Royal Air Force air marshal

Air Marshal Sir Kenneth Charles Michael Giddings, (27 August 1920 – 5 April 2009) was a senior Royal Air Force officer who served as a fighter pilot during the Second World War. After retiring from the military, he became an independent panel inspector with the Department of Environment and chaired a number of inquiries concerning motorway expansion.

==Early life==
Giddings was born 27 August 1920 in Walthamstow, London, England. He was educated at Ealing Grammar School.

==RAF career==
===Second World War===
Giddings was conscripted into the Royal Air Force Volunteer Reserve in 1940. On 1 November 1941, he became a Sergeant in the RAFVR. He completed his pilot training in the United States of America. Upon returning to Britain, he joined No. 122 Squadron RAF, based at RAF Turnhouse, and flew Spitfires. With the squadron he flew patrols over the Firth of Forth. He moved with them when they were reposted to RAF Hornchurch in the south of England. He then flew sorties over northern France.

In July 1942, Giddings flew from the aircraft carrier , situated in the Mediterranean, to Malta. In August he joined No. 246 Squadron RAF and provided air support for the convoys involved in Operation Pedestal. On 1 October 1942, he was regraded to the rank of Pilot Officer on probation. During that month he flew as many as four sorties a day, and shot down at least two enemy aircraft, including an Italian Macchi C.202, and damaged numerous others. He was involved in the defence of the island from the Axis powers until November 1942, when he was injured during an accident. He was taking off when a truck appeared on the runway in front of him. He crashed into it at high speed and broke a wrist and an arm. He then returned to England to recuperate. On 1 November 1943 he was promoted to Flight Lieutenant, and on 1 September 1945 this was made permanent.

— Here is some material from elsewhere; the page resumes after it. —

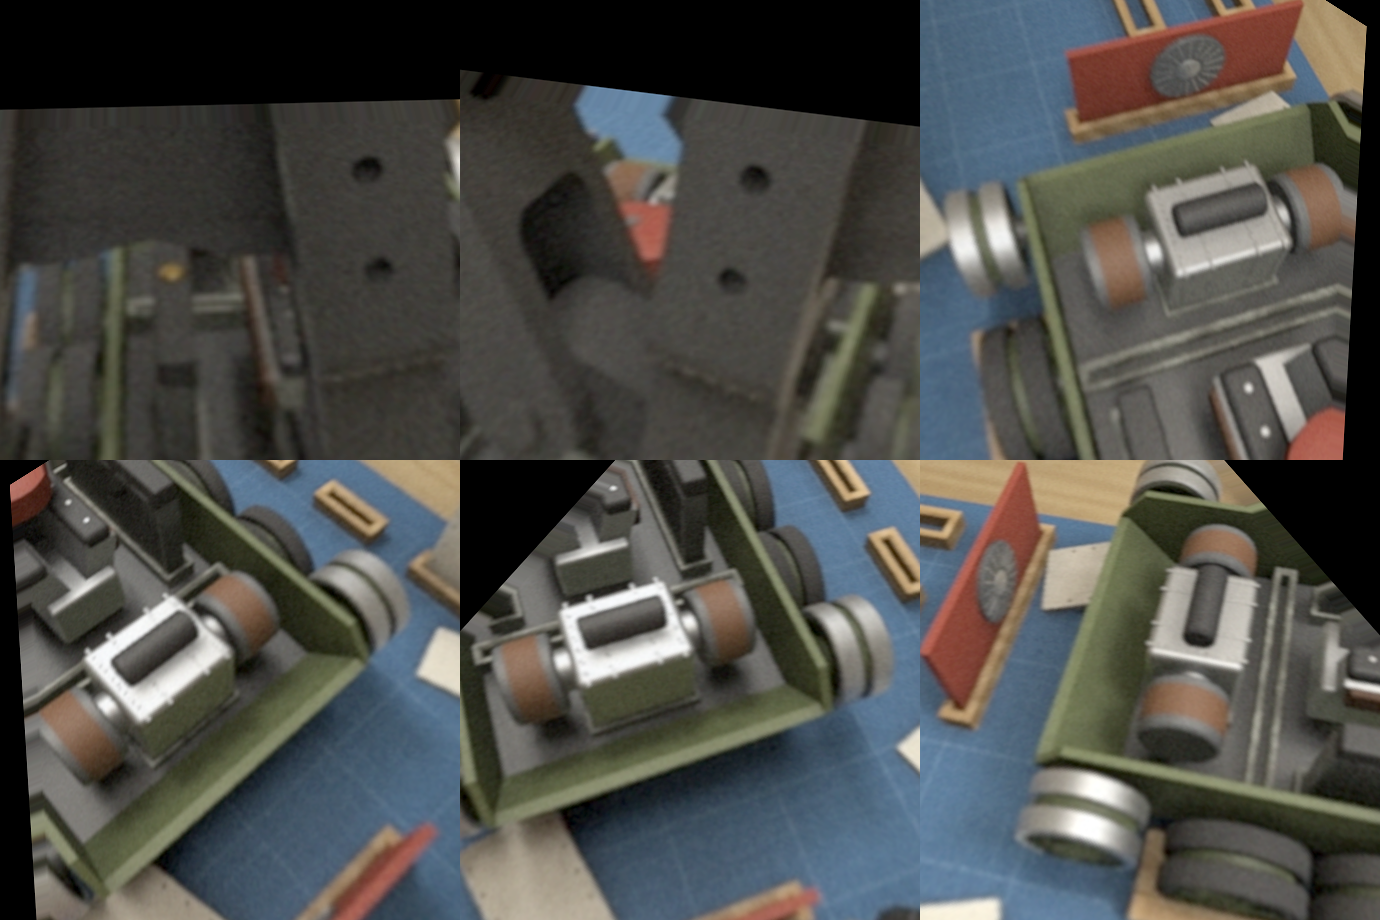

He later was given seniority from 1 September 1945.

During the summer of 1944, he was made a flight commander in No. 118 Squadron RAF. With them he flew the Spitfire IX. With the squadron he took part in the Battle of Arnhem, and shared the destruction of a Messerschmitt Bf 109. In February 1945, Giddings was awarded the Distinguished Flying Cross. The citation published in the London Gazette on 9 February 1945, reading:

Flight Lieutenant Kenneth Charles Michael GIDDINGS (113414), R.A.F.V.R., 118 Sqn.

Flight Lieutenant Giddings has completed a very large number of varied sorties. He has led his flight and, on occasions, the squadron with great skill and determination, factors which have contributed in good measure to the successes obtained. In air fighting Flight Lieutenant Giddings has destroyed four and damaged several more enemy aircraft.

In April 1945, he became the commanding officer of No. 129 Squadron RAF.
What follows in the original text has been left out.